Menurutnya, salah satu langkah penting yang perlu dilakukan adalah mendorong pembentukan kelompok tani kakao di setiap kampung.
Keberadaan kelompok tani dinilai dapat mempermudah proses pendataan, pembinaan, hingga penyaluran bantuan kepada para petani.
“Kelompok tani sangat penting bagi perkebunan kakao,” ujarnya belum lama ini.
Sakirman menjelaskan, melalui kelompok tani, berbagai program pemerintah dapat lebih tepat sasaran. Selain itu, petani juga memiliki wadah untuk saling berbagi pengetahuan dan memperkuat kerja sama dalam mengembangkan usaha perkebunan.
“Petani akan lebih mudah mendapatkan bantuan,” katanya.

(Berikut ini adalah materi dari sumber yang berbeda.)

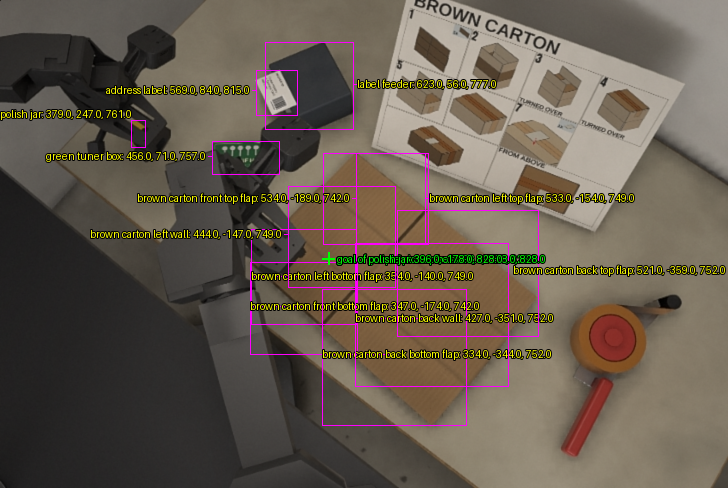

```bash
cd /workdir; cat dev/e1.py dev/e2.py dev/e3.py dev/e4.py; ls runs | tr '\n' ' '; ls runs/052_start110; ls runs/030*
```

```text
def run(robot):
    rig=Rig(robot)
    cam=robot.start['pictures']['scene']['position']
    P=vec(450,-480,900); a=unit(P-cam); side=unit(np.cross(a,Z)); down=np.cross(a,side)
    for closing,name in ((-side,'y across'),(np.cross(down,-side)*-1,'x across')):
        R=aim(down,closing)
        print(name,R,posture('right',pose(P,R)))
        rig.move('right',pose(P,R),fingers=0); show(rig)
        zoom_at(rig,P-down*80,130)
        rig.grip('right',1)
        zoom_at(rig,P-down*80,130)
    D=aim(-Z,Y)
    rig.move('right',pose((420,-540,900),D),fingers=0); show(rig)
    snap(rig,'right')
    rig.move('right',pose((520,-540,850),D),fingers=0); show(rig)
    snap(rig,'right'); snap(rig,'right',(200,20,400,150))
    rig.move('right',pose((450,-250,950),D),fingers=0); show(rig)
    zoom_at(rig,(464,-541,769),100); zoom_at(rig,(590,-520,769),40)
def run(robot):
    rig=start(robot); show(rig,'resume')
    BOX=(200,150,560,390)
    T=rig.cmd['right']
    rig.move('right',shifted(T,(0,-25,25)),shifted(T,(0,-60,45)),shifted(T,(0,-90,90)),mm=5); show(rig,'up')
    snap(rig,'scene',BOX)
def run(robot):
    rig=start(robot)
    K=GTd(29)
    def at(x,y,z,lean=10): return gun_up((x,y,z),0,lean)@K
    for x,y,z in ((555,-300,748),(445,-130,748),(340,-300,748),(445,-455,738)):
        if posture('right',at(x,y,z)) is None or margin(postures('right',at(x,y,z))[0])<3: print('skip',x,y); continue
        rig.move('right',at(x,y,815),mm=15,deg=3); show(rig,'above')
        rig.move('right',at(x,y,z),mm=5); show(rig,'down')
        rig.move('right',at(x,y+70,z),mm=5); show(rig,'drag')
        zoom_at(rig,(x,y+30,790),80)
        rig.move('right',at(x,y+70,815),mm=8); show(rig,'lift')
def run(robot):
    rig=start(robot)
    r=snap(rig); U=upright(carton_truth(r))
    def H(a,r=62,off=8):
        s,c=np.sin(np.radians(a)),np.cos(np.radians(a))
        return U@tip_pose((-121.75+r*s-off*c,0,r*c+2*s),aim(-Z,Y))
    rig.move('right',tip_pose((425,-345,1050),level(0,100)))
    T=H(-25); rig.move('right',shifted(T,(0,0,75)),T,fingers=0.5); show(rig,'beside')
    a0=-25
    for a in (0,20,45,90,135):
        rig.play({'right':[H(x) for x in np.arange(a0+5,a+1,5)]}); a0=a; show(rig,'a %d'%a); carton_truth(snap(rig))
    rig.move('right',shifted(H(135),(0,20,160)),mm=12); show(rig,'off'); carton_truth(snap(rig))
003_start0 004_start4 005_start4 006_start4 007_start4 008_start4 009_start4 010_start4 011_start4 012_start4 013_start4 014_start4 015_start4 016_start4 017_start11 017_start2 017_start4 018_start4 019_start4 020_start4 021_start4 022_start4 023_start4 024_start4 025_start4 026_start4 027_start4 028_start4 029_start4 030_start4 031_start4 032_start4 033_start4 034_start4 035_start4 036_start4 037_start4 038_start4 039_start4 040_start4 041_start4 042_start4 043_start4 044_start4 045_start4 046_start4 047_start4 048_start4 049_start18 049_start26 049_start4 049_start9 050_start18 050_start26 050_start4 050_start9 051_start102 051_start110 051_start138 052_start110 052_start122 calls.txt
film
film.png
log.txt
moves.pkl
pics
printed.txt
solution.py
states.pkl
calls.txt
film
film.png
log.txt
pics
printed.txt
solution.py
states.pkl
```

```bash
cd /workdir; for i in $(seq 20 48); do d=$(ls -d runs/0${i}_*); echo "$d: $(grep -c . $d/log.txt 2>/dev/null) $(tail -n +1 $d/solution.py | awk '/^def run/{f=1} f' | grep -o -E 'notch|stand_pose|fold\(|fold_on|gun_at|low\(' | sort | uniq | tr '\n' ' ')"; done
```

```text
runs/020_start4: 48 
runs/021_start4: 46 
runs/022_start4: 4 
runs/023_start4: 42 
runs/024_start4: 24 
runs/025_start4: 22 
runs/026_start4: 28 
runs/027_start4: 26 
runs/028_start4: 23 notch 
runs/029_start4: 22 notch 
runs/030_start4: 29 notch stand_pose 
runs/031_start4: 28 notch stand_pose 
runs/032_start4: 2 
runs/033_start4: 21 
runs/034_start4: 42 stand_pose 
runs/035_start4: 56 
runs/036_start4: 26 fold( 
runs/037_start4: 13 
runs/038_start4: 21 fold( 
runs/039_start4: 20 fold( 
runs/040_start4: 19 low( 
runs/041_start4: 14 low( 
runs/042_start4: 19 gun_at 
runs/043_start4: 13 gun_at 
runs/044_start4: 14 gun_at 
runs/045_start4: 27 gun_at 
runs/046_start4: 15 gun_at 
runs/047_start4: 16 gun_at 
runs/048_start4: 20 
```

Ia menilai, pembentukan kelompok tani perlu menjadi perhatian bersama, baik oleh pemerintah daerah maupun pemerintah kampung.
Dengan adanya organisasi petani yang aktif, pengembangan kakao dapat dilakukan secara lebih terarah dan terukur.
Lebih lanjut, Sakirman menegaskan bahwa pemerintah daerah harus menunjukkan komitmen yang kuat dalam menjaga keberlangsungan sektor kakao.
Dukungan tersebut tidak hanya berupa bantuan sarana dan prasarana, tetapi juga pembinaan teknis, peningkatan kualitas hasil panen, hingga perluasan akses pasar.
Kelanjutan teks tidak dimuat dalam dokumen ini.